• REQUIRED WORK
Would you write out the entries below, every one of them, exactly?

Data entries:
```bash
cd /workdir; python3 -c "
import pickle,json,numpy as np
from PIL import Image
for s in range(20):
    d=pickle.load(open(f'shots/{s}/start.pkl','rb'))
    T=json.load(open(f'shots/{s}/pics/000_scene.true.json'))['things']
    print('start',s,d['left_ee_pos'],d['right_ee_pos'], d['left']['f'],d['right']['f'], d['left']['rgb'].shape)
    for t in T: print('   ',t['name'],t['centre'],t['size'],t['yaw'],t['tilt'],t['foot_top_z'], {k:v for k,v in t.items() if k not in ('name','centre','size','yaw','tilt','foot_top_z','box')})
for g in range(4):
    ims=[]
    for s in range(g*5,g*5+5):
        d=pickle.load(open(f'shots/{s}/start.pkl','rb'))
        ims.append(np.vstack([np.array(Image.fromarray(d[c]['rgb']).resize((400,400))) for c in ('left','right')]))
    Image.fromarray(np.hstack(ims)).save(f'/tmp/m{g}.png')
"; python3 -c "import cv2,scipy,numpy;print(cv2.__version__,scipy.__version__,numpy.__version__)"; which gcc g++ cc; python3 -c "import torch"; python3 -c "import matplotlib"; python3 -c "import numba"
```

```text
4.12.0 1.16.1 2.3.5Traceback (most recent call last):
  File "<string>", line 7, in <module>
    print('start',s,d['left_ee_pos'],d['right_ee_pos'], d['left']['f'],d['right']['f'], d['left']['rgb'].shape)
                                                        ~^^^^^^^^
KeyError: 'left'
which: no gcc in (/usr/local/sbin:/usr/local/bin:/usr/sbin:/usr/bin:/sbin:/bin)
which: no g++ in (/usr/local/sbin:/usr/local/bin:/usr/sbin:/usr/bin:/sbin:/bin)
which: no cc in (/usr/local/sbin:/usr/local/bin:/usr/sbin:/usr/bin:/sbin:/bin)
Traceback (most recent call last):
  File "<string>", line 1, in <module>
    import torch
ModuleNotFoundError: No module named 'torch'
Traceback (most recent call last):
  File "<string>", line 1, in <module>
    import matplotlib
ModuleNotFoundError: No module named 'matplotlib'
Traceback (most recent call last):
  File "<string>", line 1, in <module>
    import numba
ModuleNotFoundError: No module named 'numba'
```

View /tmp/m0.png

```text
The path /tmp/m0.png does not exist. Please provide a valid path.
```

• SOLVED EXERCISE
```bash
cd /workdir; python3 -c "
import pickle,json,numpy as np
from PIL import Image
for s in range(20):
    d=pickle.load(open(f'shots/{s}/start.pkl','rb'))
    T=json.load(open(f'shots/{s}/pics/000_scene.true.json'))['things']
    print('start',s,d['left_ee_pos'],d['right_ee_pos'], d['left']['f'],d['right']['f'], d['left']['rgb'].shape)
    for t in T: print('   ',t['name'],t['centre'],t['size'],t['yaw'],t['tilt'],t['foot_top_z'], {k:v for k,v in t.items() if k not in ('name','centre','size','yaw','tilt','foot_top_z','box')})
for g in range(4):
    ims=[]
    for s in range(g*5,g*5+5):
        d=pickle.load(open(f'shots/{s}/start.pkl','rb'))
        ims.append(np.vstack([np.array(Image.fromarray(d[c]['rgb']).resize((400,400))) for c in ('left','right')]))
    Image.fromarray(np.hstack(ims)).save(f'/tmp/m{g}.png')
"; python3 -c "import cv2,scipy,numpy;print(cv2.__version__,scipy.__version__,numpy.__version__)"; which gcc g++ cc; python3 -c "import torch"; python3 -c "import matplotlib"; python3 -c "import numba"
```

```text
4.12.0 1.16.1 2.3.5Traceback (most recent call last):
  File "<string>", line 7, in <module>
    print('start',s,d['left_ee_pos'],d['right_ee_pos'], d['left']['f'],d['right']['f'], d['left']['rgb'].shape)
                                                        ~^^^^^^^^
KeyError: 'left'
which: no gcc in (/usr/local/sbin:/usr/local/bin:/usr/sbin:/usr/bin:/sbin:/bin)
which: no g++ in (/usr/local/sbin:/usr/local/bin:/usr/sbin:/usr/bin:/sbin:/bin)
which: no cc in (/usr/local/sbin:/usr/local/bin:/usr/sbin:/usr/bin:/sbin:/bin)
Traceback (most recent call last):
  File "<string>", line 1, in <module>
    import torch
ModuleNotFoundError: No module named 'torch'
Traceback (most recent call last):
  File "<string>", line 1, in <module>
    import matplotlib
ModuleNotFoundError: No module named 'matplotlib'
Traceback (most recent call last):
  File "<string>", line 1, in <module>
    import numba
ModuleNotFoundError: No module named 'numba'
```

View /tmp/m0.png

```text
The path /tmp/m0.png does not exist. Please provide a valid path.
```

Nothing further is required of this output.